Aussies Spent $3.23 Billion On Games Last Year


  • I know you’d never get them on board to reveal it, as it could potentially hurt their business model and reveal it’s flaws, but I’d love to know how much of our spend is the “Reinvest” component. All those games that get traded into EbGames and Gametraders as credit, and therefore aren’t actually new spend into the market.

  • Hey Australian government, see any good reasons to seriously invest in this industry?

    I see over 3 billion of them.

    • They’ll invest when they work out a taxation model that hinders the industry but benefits the pollies retirement coffers…

    • That’s not how it works.

      “Australians spent $X bil on movie/TVshows” does not correlate to “Australians will spend $X bil on Australian-produced movie/TVshows”.

      Same with games. Run some numbers. With investment, how many games does Australia pump out compared to the rest of the world? Lets say y%. Ok, so y% of worldwide games are Made in Australia, thus its likely y% of the $3bil Aussies spent was spent on local resources. Add in some worldwide numbers. Are those numbers worthwhile for the gov? I dunno, you likely dunno, cos we don’t have numbers.

      Secondly, why should gov invest? You can clearly see that Some Shitty Mobile App with microtransactions can roll in the dough, so why do they need government backing? I’ve never seen an answer.

      • For your first point, sure it’s an international market. The point is that it is big and growing, as shown by the $3B figure.

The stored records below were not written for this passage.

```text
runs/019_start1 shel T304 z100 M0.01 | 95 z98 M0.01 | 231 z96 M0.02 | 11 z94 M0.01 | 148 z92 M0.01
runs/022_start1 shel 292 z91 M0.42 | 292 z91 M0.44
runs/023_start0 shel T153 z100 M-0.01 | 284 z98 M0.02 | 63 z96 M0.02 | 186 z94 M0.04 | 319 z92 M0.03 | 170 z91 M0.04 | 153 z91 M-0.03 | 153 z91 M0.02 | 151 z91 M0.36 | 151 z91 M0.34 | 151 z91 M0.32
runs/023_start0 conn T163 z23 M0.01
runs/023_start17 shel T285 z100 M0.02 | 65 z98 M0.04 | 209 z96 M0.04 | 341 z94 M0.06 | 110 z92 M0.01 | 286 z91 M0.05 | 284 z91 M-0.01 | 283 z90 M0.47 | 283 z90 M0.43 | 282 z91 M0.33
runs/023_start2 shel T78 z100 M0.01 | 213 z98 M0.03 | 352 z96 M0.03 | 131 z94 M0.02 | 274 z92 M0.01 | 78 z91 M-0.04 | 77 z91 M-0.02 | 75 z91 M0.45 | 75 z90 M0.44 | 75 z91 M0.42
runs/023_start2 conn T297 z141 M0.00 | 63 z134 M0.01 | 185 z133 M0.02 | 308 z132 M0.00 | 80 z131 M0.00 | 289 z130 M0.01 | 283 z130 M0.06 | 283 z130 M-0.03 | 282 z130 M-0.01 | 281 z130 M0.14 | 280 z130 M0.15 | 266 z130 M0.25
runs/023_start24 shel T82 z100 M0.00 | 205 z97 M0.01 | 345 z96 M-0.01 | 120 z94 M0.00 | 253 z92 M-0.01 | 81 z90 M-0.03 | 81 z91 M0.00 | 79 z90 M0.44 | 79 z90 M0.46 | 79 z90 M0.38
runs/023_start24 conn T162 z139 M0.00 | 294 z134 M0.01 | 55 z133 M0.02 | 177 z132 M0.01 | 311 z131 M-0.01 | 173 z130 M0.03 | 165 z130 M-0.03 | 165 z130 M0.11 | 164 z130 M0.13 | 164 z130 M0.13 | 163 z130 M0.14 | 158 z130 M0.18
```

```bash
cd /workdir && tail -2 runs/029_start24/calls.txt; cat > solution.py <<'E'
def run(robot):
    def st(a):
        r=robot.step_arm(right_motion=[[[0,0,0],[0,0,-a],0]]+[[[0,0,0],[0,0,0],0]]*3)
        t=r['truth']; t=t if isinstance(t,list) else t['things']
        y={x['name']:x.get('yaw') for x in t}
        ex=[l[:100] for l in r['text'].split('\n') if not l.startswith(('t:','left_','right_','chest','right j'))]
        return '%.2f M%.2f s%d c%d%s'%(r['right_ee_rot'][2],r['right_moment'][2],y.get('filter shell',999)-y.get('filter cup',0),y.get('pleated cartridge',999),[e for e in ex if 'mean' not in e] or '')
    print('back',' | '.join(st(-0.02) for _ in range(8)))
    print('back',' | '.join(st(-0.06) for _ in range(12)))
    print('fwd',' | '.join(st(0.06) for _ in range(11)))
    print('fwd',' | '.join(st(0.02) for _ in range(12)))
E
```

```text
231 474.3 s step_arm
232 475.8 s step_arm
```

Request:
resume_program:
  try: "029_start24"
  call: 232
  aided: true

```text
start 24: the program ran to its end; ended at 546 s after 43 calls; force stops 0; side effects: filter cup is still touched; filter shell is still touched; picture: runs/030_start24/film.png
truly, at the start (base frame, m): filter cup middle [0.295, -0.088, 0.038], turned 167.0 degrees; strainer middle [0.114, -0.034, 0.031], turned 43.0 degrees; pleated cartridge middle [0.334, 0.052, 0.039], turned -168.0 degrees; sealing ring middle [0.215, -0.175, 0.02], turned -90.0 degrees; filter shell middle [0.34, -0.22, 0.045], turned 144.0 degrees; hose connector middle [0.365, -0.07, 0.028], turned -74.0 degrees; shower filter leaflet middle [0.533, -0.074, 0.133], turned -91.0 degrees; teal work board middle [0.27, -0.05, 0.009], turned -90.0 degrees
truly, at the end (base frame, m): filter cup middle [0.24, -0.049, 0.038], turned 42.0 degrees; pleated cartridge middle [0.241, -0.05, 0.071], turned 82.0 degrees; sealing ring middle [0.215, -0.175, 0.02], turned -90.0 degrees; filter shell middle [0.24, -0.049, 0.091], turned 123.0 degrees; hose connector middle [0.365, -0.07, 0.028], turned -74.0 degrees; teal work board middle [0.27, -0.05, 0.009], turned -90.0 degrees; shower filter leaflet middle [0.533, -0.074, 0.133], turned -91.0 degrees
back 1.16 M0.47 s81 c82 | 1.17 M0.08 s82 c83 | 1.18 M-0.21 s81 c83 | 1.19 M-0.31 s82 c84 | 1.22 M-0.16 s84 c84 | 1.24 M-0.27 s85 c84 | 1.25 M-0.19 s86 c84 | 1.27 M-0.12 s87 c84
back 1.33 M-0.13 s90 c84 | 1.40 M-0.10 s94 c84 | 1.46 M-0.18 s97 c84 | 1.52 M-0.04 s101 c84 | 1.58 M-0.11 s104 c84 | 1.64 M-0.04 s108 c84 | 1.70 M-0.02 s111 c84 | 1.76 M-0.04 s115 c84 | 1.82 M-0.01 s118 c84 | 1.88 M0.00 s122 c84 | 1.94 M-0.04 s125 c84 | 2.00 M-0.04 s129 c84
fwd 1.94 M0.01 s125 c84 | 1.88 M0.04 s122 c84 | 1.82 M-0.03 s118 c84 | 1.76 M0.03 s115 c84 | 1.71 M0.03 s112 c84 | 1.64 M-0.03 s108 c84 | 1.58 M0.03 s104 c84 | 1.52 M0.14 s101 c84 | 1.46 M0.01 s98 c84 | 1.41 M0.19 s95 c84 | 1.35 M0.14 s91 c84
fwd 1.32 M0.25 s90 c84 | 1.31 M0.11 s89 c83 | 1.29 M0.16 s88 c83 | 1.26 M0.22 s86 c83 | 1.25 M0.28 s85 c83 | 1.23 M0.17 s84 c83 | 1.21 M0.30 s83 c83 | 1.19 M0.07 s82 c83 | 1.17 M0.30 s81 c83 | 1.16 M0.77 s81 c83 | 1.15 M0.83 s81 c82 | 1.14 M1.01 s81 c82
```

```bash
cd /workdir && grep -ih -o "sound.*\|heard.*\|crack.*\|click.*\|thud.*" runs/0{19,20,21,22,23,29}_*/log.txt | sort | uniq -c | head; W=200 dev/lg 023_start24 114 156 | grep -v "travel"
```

        For the second one, government support is a great way to grow a new industry and bring in private investment. Games (and apps, which you mentioned) are expensive to make and can take a long time to bring to market, which might turn off private investors. It would be especially hard for new developers that might not have a proven track record yet.

        Also, your argument makes no sense. If mobile apps make lots of money, then surely the government should invest lots of money into the industry and watch the tax dollars roll in.

    • Serious question, why should / would the government invest in games? Why can’t private companies do this themselves.

      • Yes, private companies can cover this investment. But that is not the reason the government should invest.
        The government should invest to grow an industry in Australia. We should want companies incorporated in Australia bringing their profits to Australia and employing Australians to make games.
        Those private companies pulled out of Australia because our government is not supporting the industry, so they can produce the games cheaper overseas.

  • Geez mobile games make almost 75% the amount that ‘real’ games make, doesn’t seem like much incentive to make quality games when you can do Candy Crush 53 and make almost the same money!

    • It’s a funny predicament for major game publishers, actually.

      They’re only just now starting to speak publicly about realizing that mobile and AAA desktop/console (‘core gaming’) are different markets with different qualities, and that the traits that make fucktonnes of money hand over fist don’t necessarily translate well to the ‘core’ market.

      They’d pitch the whole thing in altogether and focus exclusively on mobile if it wasn’t such a risky prospect, and if it wasn’t leaving money on the table.

      Because, see, then indies would go and make games as creative expression… and if the AAA publishers aren’t there to control that market, then the indies would make shitloads of money from the ‘abandoned’ market. And we can’t have that! If there’s shitloads of money sloshing around, it absolutely shouldn’t be going into the hands of creatives… they wouldn’t know what to do with it. No, that money belongs in corporate strongholds for the benefit of investors.

      It’s for the best, really. Even if it’s slimmer margins than mobile, long-term investment without return, and unpredictable return. The alternative (creative indies making fucktonnes of money) is unthinkable.

    • It could be reasoning why publishers are starting to push pay to win mechanics on PC and console. It generates so much money for mobile.